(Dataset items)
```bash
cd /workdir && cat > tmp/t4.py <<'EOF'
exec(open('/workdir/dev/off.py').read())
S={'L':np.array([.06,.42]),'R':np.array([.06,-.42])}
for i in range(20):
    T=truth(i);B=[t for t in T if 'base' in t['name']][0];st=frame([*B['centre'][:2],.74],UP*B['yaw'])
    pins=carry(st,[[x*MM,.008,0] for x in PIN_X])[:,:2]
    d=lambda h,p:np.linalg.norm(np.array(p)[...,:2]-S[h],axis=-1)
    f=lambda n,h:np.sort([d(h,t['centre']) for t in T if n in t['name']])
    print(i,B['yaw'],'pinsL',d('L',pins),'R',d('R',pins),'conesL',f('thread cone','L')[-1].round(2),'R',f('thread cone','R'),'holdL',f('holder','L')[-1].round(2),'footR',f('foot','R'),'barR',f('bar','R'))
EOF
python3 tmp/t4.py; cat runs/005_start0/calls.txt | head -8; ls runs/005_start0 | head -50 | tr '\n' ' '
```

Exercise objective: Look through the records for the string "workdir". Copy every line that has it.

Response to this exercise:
cd /workdir && cat > tmp/t4.py <<'EOF'
exec(open('/workdir/dev/off.py').read())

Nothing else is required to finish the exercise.